2026 Italian rail sabotage
- Date: February 7, 2026
- Location: Bologna and Pesaro, Italy;
- Type: Sabotage, arson, domestic terrorism
- Motive: Opposition to the 2026 Winter Olympics
- Participants: Anarchist groups (claimed responsibility)

= 2026 Italian rail sabotage =

February 2026 coordinated attacks on Italian railway infrastructure

The 2026 Italian rail sabotage was a series of coordinated strikes against Italy's national railway infrastructure on February 7, 2026. The incidents occurred on the first full day of the 2026 Winter Olympics (Milano Cortina 2026) and primarily targeted the critical rail corridor near the Bologna hub. While no injuries were reported, the attacks caused extensive delays and service cancellations for approximately 40,000 passengers across Northern and Central Italy. On February 9, an anarchist group claimed responsibility for the acts via an online manifesto.

== Incidents ==
According to police reports, three distinct incidents occurred within a four-hour window on the morning of February 7:

Pesaro arson: Before dawn, an electrical cabin housing track-switching equipment was set on fire near Pesaro. The fire damaged signaling cables on the Ancona–Rimini line, paralyzing traffic along the Adriatic coast.

Bologna cable damage: Technicians at the Bologna hub discovered that fiber-optic cables used for train speed detection had been deliberately severed in manholes near Castel Maggiore.

IED discovery: A rudimentary incendiary device, consisting of a plastic bottle filled with flammable liquid and a timer, was neutralized by bomb disposal units on a track switch linking Bologna to Padua.

== Impact ==
The state-owned railway operator, Ferrovie dello Stato Italiane, reported that high-speed services were diverted to conventional surface lines, resulting in delays of up to 150 minutes.
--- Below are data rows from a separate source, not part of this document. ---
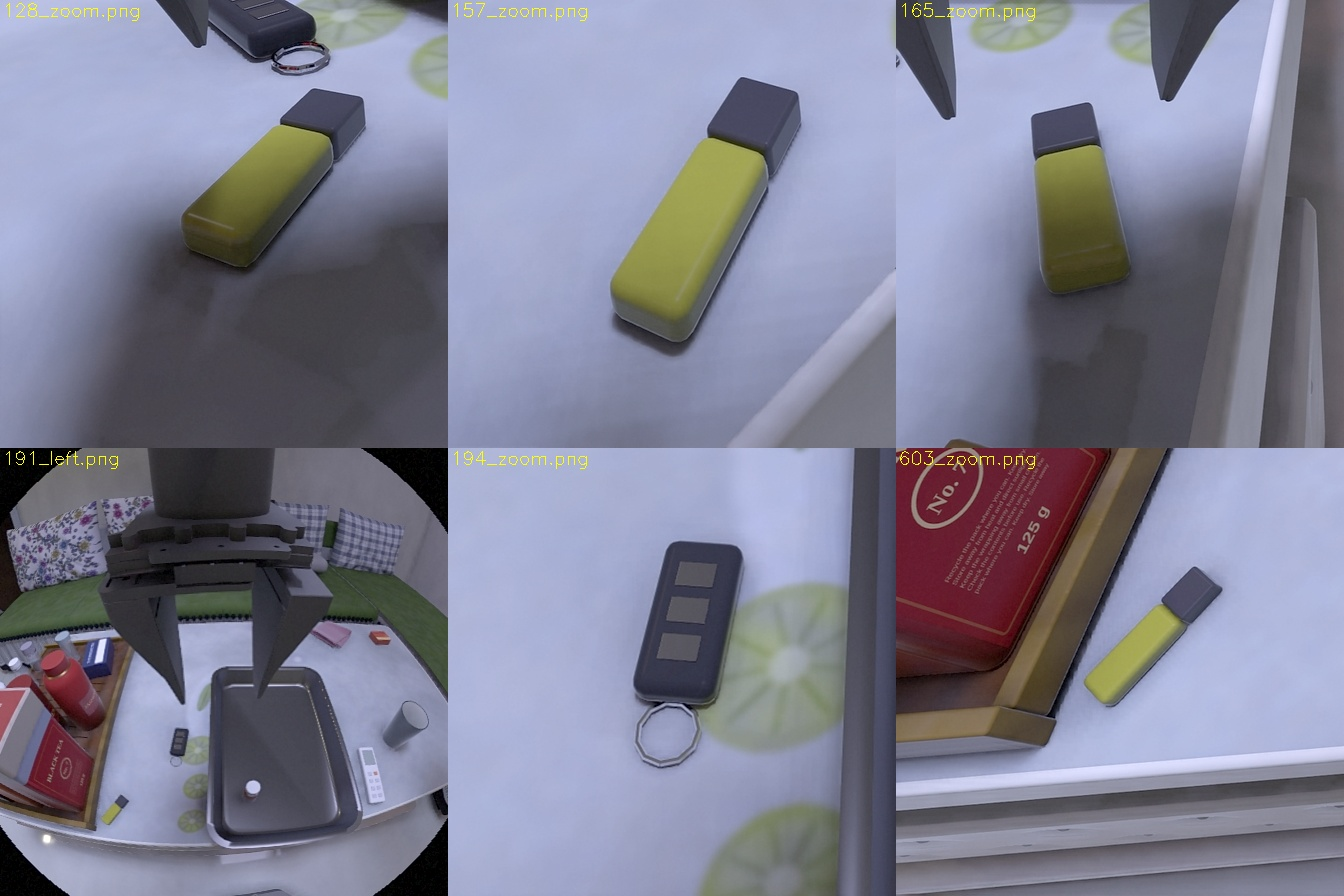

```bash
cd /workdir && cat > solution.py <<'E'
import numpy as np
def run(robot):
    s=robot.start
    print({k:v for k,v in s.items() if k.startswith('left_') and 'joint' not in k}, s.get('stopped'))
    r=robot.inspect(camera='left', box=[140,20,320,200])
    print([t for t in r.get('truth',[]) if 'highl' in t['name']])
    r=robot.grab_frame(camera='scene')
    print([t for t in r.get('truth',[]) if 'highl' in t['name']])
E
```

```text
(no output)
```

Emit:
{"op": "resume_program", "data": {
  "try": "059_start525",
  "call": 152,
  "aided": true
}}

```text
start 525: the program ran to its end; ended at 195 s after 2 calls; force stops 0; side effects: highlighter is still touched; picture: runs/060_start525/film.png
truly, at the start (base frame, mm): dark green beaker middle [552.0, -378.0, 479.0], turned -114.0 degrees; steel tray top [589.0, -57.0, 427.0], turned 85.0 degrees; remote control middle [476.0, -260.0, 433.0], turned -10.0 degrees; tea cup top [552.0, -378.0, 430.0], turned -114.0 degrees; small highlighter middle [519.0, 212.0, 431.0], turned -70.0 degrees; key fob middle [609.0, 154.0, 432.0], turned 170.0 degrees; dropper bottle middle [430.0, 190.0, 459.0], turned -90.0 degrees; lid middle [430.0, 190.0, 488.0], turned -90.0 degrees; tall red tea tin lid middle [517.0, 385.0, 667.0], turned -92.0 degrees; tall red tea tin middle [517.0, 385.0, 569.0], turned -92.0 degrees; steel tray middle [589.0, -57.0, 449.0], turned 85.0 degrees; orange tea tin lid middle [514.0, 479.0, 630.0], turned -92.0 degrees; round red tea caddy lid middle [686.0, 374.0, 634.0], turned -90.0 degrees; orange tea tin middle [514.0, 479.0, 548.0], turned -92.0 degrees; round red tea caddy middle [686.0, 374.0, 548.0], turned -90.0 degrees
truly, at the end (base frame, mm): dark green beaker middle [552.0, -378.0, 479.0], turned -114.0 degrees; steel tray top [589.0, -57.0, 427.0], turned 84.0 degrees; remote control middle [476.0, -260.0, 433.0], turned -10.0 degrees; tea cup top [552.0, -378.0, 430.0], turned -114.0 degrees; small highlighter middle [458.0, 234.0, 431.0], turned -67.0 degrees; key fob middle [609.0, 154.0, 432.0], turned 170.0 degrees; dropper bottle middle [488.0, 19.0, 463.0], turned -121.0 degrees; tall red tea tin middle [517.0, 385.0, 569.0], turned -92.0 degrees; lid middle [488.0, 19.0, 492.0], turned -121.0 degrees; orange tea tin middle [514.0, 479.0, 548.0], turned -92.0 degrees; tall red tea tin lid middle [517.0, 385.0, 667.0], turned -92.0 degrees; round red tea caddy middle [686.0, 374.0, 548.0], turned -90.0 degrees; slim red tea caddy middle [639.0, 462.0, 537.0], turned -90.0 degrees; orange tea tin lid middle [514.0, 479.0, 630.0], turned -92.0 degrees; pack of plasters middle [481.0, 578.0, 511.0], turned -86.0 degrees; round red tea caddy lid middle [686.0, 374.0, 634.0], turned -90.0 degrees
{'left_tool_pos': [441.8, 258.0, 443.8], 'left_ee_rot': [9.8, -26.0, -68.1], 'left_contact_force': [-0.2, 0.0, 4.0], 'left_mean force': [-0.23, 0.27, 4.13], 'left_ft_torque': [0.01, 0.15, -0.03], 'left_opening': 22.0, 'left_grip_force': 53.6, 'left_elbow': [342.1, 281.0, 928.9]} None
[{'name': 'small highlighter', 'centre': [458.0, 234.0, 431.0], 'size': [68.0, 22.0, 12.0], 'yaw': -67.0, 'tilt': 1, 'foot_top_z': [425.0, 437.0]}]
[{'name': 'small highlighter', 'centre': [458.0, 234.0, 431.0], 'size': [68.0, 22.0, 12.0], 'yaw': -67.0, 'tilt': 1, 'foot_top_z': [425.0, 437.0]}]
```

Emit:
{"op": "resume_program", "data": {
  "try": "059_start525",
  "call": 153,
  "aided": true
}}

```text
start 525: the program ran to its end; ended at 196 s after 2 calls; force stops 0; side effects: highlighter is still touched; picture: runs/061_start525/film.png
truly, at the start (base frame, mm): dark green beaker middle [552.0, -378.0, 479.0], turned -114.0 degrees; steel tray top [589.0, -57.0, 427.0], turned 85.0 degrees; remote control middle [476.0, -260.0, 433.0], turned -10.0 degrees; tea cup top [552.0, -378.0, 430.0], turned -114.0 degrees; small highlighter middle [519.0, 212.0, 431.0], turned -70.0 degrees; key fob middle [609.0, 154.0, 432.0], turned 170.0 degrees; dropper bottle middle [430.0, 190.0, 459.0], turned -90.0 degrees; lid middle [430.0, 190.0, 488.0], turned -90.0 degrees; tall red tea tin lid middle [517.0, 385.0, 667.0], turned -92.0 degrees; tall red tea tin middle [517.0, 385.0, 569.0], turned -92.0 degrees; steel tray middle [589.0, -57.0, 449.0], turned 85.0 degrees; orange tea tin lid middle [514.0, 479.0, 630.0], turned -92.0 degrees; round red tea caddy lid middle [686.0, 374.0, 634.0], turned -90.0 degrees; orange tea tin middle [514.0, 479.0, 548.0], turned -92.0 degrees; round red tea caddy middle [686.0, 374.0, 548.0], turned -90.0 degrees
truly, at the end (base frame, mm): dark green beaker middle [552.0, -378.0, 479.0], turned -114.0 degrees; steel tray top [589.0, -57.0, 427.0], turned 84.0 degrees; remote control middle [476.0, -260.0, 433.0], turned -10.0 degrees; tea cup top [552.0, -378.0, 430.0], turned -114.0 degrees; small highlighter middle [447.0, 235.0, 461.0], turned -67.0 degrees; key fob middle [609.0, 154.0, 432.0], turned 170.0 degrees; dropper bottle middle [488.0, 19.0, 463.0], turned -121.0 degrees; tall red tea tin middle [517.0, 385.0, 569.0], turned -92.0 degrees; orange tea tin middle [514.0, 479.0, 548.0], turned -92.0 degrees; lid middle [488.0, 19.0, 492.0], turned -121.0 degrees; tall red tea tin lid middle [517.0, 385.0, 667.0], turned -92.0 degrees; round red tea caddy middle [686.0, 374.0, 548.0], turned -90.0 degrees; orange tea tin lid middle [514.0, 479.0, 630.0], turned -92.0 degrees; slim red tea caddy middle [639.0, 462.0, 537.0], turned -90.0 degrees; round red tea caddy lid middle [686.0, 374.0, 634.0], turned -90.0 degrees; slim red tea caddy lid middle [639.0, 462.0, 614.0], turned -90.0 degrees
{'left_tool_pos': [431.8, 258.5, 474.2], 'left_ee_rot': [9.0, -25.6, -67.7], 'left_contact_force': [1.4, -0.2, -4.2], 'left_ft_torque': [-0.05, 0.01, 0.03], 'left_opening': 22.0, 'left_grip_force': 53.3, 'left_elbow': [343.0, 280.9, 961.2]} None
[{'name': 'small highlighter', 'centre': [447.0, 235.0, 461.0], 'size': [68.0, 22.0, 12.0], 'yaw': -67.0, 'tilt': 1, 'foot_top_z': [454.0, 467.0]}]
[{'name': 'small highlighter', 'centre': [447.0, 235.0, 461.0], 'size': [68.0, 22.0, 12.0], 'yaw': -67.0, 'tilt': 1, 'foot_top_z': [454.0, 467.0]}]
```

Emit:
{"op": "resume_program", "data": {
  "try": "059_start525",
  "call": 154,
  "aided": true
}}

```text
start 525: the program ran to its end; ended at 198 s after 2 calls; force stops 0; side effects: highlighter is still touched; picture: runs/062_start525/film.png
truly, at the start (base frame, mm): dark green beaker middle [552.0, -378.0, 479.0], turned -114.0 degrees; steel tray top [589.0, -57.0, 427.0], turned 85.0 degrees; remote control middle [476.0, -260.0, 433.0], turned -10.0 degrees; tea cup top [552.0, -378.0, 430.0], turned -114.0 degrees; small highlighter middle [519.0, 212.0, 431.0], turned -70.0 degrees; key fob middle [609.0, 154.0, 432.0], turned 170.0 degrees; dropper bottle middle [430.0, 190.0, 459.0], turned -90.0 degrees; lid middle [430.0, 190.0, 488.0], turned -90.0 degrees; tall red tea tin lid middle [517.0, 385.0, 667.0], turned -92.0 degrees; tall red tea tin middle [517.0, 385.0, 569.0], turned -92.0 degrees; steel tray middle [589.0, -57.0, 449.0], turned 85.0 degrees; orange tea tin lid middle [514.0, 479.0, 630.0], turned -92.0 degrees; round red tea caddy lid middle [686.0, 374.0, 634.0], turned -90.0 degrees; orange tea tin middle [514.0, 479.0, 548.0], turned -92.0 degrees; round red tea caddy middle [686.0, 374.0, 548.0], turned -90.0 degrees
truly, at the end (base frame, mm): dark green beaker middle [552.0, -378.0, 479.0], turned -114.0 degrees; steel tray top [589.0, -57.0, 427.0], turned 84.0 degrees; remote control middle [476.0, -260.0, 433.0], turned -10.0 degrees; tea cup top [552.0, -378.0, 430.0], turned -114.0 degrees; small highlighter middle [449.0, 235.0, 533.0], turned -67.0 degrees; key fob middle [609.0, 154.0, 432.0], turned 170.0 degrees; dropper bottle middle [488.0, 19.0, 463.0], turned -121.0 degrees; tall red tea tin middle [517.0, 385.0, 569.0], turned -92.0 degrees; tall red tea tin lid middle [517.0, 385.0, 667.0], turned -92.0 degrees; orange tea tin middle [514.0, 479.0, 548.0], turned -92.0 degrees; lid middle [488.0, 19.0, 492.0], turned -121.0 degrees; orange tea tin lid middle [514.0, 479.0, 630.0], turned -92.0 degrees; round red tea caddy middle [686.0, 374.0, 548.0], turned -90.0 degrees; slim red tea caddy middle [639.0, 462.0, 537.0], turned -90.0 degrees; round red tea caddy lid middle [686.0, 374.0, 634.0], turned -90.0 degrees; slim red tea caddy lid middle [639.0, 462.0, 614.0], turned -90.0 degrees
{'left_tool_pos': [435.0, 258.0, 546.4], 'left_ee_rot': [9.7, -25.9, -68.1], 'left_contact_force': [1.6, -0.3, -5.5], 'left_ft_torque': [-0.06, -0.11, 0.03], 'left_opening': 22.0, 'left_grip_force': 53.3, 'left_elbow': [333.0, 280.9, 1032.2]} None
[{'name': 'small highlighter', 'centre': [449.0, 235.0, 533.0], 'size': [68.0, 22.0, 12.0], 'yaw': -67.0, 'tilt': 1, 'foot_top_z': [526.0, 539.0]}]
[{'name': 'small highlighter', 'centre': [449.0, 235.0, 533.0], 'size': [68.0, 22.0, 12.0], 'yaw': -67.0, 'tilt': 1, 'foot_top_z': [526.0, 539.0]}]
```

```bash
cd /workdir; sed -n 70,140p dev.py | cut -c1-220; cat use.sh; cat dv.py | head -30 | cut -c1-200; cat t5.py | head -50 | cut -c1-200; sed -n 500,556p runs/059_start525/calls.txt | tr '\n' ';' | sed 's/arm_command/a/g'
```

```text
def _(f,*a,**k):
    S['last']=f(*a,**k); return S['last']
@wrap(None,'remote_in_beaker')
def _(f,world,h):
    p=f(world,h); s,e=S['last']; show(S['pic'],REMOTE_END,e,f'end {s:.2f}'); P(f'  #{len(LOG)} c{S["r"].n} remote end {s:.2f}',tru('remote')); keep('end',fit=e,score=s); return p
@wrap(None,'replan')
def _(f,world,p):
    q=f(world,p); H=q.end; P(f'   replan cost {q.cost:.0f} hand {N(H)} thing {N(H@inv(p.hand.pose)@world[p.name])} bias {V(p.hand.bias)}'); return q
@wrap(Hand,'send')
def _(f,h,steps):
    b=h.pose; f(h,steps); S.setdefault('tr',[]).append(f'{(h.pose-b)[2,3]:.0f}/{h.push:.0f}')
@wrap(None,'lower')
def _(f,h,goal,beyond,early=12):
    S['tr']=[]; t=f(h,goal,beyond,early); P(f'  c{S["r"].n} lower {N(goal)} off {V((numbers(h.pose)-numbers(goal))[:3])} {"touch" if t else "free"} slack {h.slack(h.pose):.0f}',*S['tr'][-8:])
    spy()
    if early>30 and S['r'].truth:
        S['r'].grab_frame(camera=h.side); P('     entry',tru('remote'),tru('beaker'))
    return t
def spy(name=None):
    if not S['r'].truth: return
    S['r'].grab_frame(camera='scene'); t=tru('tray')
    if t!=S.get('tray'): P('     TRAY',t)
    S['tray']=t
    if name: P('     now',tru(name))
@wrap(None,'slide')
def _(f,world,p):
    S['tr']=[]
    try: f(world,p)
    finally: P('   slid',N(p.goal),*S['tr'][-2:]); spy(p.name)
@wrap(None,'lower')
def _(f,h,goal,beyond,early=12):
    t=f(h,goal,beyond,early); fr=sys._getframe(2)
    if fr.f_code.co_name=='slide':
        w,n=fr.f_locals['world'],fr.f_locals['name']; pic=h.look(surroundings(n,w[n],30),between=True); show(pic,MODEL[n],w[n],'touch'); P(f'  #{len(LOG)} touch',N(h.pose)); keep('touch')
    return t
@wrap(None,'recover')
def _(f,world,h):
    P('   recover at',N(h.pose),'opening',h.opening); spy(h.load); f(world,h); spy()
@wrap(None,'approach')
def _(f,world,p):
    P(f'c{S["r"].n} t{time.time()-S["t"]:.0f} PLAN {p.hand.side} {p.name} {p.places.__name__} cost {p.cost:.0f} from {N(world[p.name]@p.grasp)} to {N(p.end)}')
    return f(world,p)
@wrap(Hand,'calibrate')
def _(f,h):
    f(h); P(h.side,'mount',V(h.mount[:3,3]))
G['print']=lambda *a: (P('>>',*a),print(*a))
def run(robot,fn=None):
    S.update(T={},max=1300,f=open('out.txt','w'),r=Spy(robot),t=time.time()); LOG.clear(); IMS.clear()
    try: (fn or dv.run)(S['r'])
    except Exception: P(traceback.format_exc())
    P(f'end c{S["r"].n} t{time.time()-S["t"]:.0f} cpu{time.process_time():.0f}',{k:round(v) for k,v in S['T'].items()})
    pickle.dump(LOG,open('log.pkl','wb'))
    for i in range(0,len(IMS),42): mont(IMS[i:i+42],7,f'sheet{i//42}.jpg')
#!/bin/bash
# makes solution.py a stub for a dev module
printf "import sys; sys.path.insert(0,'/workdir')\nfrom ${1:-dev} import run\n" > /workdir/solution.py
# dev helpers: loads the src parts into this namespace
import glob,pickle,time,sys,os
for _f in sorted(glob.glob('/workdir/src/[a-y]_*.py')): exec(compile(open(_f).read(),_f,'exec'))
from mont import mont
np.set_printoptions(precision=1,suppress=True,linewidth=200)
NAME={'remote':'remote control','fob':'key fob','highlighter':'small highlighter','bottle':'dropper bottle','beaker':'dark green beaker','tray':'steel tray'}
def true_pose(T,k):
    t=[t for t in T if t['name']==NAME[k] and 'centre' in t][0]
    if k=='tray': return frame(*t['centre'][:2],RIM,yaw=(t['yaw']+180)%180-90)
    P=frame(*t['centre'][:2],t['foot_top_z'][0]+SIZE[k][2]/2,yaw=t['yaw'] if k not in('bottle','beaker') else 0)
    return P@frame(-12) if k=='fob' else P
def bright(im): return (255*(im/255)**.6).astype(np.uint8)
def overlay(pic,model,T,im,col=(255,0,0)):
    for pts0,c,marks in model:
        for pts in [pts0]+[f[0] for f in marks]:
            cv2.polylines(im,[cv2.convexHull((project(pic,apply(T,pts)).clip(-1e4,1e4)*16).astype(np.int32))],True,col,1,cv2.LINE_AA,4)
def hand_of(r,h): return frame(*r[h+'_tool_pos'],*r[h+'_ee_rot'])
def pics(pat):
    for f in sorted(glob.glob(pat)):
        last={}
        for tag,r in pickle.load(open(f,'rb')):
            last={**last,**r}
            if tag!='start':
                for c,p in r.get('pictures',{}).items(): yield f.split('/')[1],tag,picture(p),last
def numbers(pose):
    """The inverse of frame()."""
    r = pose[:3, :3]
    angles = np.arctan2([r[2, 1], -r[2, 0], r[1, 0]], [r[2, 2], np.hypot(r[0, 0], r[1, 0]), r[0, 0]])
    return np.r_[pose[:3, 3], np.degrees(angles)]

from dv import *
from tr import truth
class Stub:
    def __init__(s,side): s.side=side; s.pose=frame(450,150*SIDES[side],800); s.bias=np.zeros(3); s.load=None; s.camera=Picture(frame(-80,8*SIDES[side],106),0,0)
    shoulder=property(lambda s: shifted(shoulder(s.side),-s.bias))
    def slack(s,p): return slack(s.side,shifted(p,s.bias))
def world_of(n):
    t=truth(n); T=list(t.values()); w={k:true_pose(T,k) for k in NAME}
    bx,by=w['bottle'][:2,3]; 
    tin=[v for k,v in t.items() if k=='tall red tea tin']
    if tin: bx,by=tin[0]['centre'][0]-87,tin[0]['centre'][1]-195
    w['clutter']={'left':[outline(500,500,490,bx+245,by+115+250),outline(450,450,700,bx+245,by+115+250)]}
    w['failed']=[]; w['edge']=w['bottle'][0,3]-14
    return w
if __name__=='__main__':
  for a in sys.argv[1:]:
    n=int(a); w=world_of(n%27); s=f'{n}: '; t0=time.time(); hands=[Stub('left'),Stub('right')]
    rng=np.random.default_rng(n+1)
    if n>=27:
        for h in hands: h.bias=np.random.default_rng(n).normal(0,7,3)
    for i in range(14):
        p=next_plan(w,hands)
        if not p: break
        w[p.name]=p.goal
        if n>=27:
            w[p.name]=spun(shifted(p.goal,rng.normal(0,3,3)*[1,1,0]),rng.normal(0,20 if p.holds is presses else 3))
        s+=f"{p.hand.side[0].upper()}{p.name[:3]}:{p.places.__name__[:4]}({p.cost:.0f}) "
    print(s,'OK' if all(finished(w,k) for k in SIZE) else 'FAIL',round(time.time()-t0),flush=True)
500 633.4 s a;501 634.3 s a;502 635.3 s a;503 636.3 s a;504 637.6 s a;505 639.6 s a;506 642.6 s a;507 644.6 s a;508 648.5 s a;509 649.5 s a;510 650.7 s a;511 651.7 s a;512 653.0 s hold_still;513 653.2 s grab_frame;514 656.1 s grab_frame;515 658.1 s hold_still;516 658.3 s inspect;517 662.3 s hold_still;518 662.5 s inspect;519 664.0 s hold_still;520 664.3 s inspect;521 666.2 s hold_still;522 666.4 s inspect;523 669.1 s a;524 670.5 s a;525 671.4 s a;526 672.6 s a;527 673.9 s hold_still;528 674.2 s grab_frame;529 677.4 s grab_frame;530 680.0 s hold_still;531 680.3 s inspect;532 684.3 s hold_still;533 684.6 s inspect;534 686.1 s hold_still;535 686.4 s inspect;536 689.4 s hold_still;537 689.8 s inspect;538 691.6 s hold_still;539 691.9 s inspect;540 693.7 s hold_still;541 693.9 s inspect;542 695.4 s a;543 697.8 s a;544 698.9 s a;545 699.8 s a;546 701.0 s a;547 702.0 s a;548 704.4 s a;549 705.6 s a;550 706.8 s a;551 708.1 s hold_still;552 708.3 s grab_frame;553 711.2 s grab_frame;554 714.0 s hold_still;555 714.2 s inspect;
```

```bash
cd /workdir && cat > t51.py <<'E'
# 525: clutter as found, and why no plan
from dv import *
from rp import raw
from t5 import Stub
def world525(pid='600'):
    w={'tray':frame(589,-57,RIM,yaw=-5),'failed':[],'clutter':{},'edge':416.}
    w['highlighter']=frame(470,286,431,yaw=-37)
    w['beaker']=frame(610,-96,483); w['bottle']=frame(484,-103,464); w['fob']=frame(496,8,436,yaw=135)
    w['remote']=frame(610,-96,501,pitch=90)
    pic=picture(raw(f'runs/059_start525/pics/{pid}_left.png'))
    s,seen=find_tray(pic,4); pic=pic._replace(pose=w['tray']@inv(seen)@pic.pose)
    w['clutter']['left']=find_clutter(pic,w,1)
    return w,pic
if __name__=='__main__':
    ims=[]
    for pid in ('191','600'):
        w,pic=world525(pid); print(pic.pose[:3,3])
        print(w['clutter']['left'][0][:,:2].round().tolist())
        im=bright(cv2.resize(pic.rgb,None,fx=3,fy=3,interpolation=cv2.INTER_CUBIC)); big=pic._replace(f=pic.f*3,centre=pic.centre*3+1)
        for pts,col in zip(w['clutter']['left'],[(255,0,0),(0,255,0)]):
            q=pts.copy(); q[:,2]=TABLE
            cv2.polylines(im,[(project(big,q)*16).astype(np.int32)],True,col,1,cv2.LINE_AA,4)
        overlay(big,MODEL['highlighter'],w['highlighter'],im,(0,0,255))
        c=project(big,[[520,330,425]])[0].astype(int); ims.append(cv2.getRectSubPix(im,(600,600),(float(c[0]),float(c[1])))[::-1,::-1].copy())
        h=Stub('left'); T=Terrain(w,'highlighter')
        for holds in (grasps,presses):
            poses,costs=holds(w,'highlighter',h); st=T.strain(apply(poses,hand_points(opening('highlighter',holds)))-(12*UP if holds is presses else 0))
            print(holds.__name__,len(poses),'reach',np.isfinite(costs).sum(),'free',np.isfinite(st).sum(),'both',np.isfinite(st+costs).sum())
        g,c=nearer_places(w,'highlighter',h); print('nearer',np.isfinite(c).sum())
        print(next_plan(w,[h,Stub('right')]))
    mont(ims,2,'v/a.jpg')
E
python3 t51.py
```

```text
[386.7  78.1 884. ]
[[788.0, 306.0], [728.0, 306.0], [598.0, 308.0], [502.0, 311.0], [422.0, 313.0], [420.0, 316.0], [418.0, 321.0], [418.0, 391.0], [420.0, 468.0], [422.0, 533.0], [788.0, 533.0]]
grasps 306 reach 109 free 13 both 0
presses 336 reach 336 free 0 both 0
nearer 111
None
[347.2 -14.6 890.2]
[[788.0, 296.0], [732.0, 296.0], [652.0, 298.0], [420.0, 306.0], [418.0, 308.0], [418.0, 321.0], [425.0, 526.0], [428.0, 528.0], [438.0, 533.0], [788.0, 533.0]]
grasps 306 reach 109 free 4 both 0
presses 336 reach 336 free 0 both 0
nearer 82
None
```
The disruptions impacted travelers heading to Olympic venues in Milan, Venice, and Cortina d'Ampezzo.

== Investigation and claims ==
The Italian Ministry of the Interior described the events as "serious sabotage" and "acts of terrorism" intended to damage Italy's international image during the Games. The investigation is being led by the DIGOS anti-terrorism unit.

On February 9, 2026, a statement was published on an anarchist web portal claiming responsibility. The group characterized the Olympics as a "capitalist showcase" and a "testing ground for mass surveillance," stating that the sabotage was a response to government security policies.